Murray went three break points down in the sixth and a forehand into the net left him at 2-4. Djokovic closed the set 6-3, but it was no ordinary set, nor ordinary tennis.
Its nine games had taken 45 minutes, with rallies lasting, on average, more than seven shots apiece throughout.
And judging from the statistics, both were struggling to make outright winners—Djokovic had five and Murray four: an indication both of the outstanding return game of these two men but also the slowness of this year’s court. Both factors would continue to take an exhausting toll.
The second set began the same, with Murray broken immediately and, despite winning a 24-shot rally on the Djokovic serve, he failed to break back and very nearly went down a second break, too: He saved it with an ace.
That, together with the cooling effect of some ice around his neck at the next change of ends, seemed to invigorate the Murray game. He attacked the net on the first two points of the Djokovic serve.
The Serb slowed down his preparation with 13, then 14 bounces ahead of each serve, but it could not disturb the focus and precision hitting of Murray, and after 11 minutes, he broke to a roar of approval from the crowd.
Now with the Murray serve and forehand firing on all cylinders, Djokovic struggled to stay in the rallies. Murray made it three games in row and then set about the Djokovic serve again. A 30-shot rally and another forehand winner brought up break point, and it gave Murray a 4-2 lead.
Yet again, the run of play transferred to the receiver. Djokovic broke back with a ripping cross-court backhand winner, but he could not endure the most intense game yet: first a 41-shot mix of top spin and slice, down-the-line and cross court, all played with pin-point accuracy; and next, a 28-shot rally that finally yielded two more break points to Murray. A sizzling forehand winner, and he led 5-3, taking the set with a series of 130mph-plus serves.
By now the average rally length was up to eight shots but now the winner ratio was firmly in Murray’s favour, 14 to five.

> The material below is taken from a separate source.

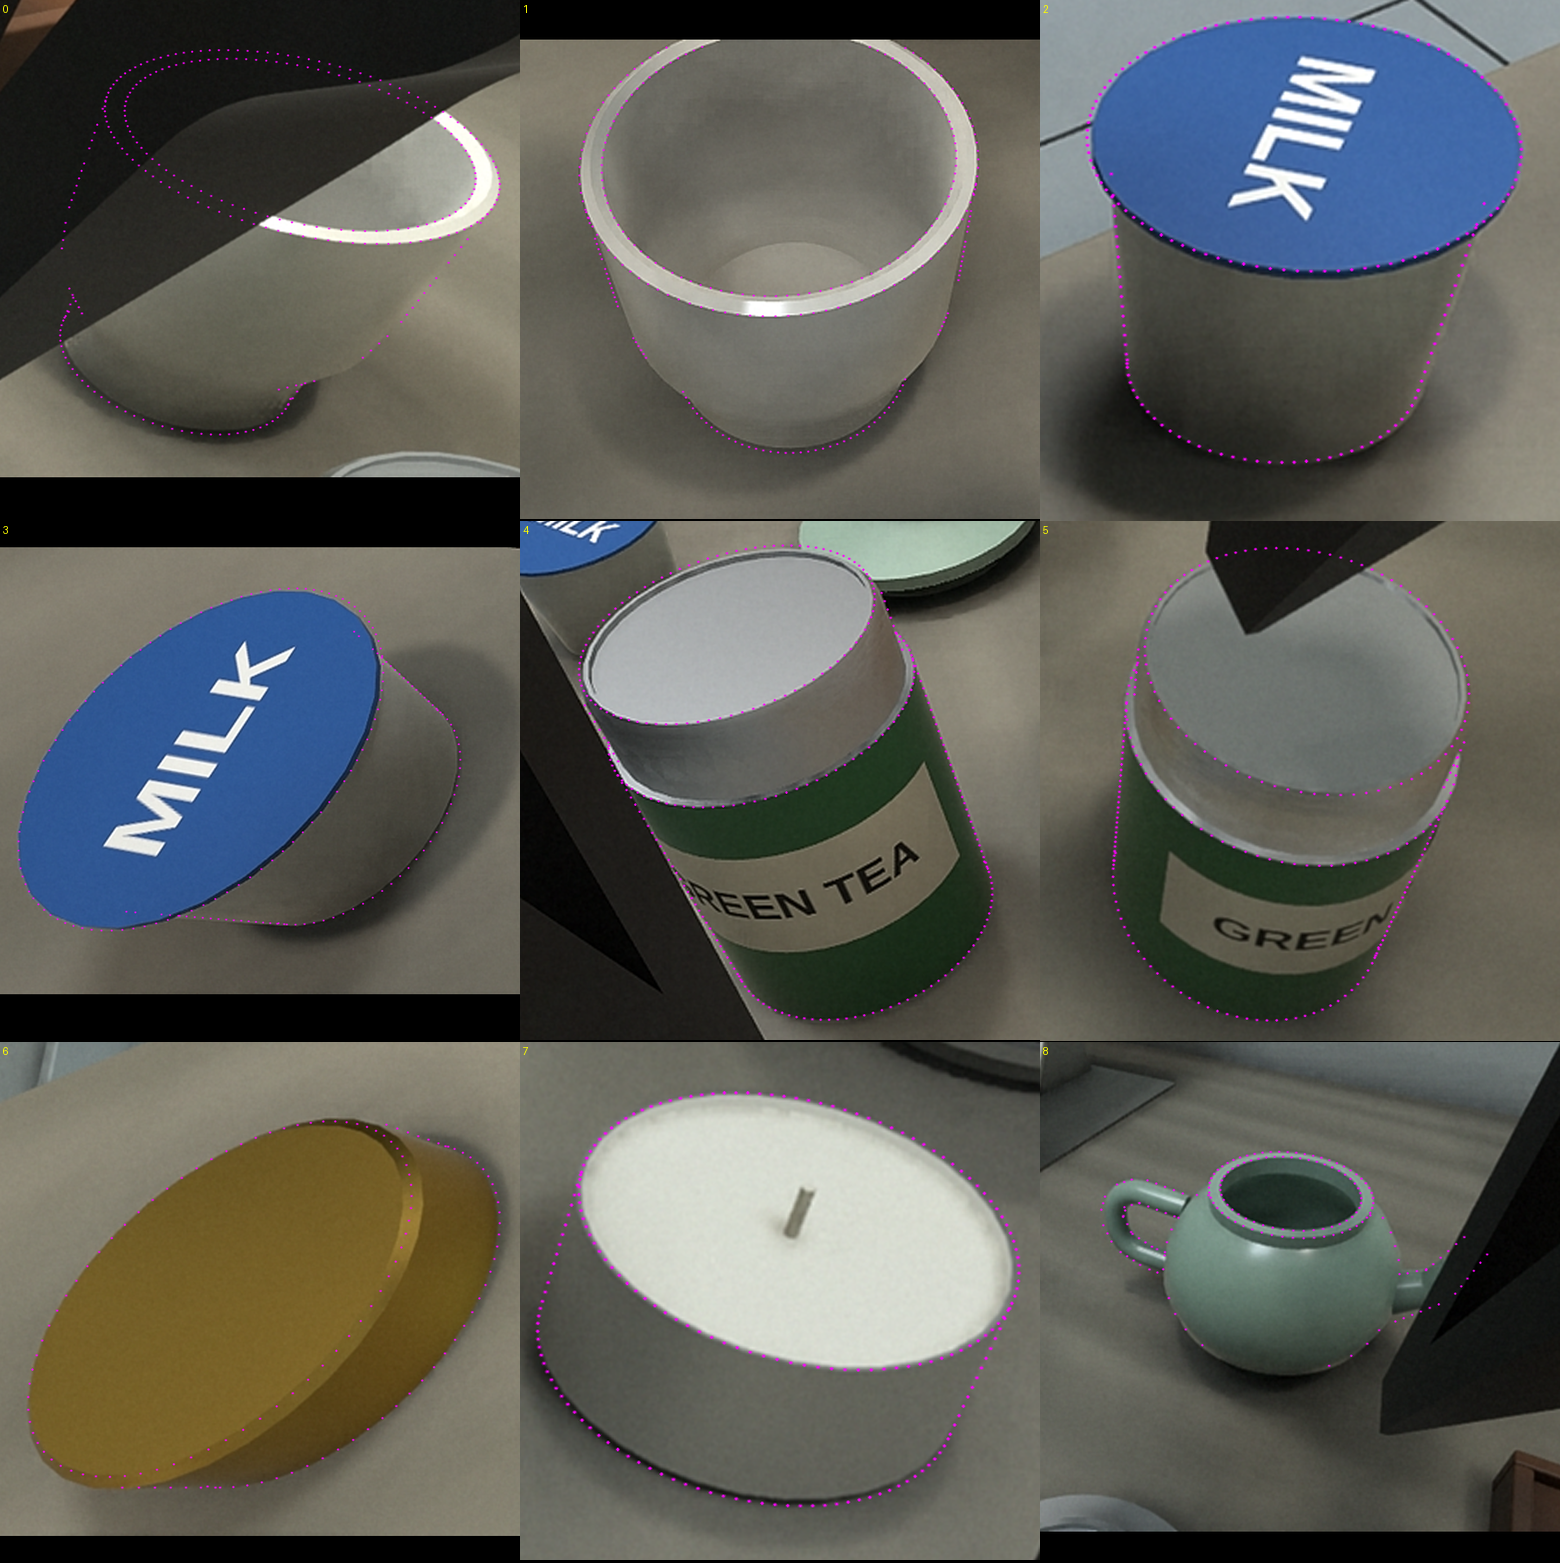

With two hours played and only 18 games on the board, the brutal battle was only just beginning. Djokovic faced four break points on his opening game but held after 15 minutes. The Serb was moving at a glacial pace between points, apparently exhausted, but as Murray said afterwards, “Even if he looks tired or he’s breathing heavy, you just kind of got to put your foot down on the accelerator and not wait for him to miss.”
Before he knew it, Djokovic was 0-40 on serve again and a break took Murray into the lead for the first time, 2-1. The match was poised precisely at 74 points each: Time, then, for Djokovic to prove he was not as tired as his body language suggested. Helped by a string of loose shots from Murray, he broke straight back.
Djokovic survived another break point in the fifth and the ninth and, from looking down and out, he now looked a new man. With Murray serving at 4-5, Djokovic attacked the serve, raced the net, and brought up three set points. Murray, though, did not back off but held and then found some superb returns of serve to earn his own break. Now Murray served for the set—and he too was broken. It could only be decided by a tie-break.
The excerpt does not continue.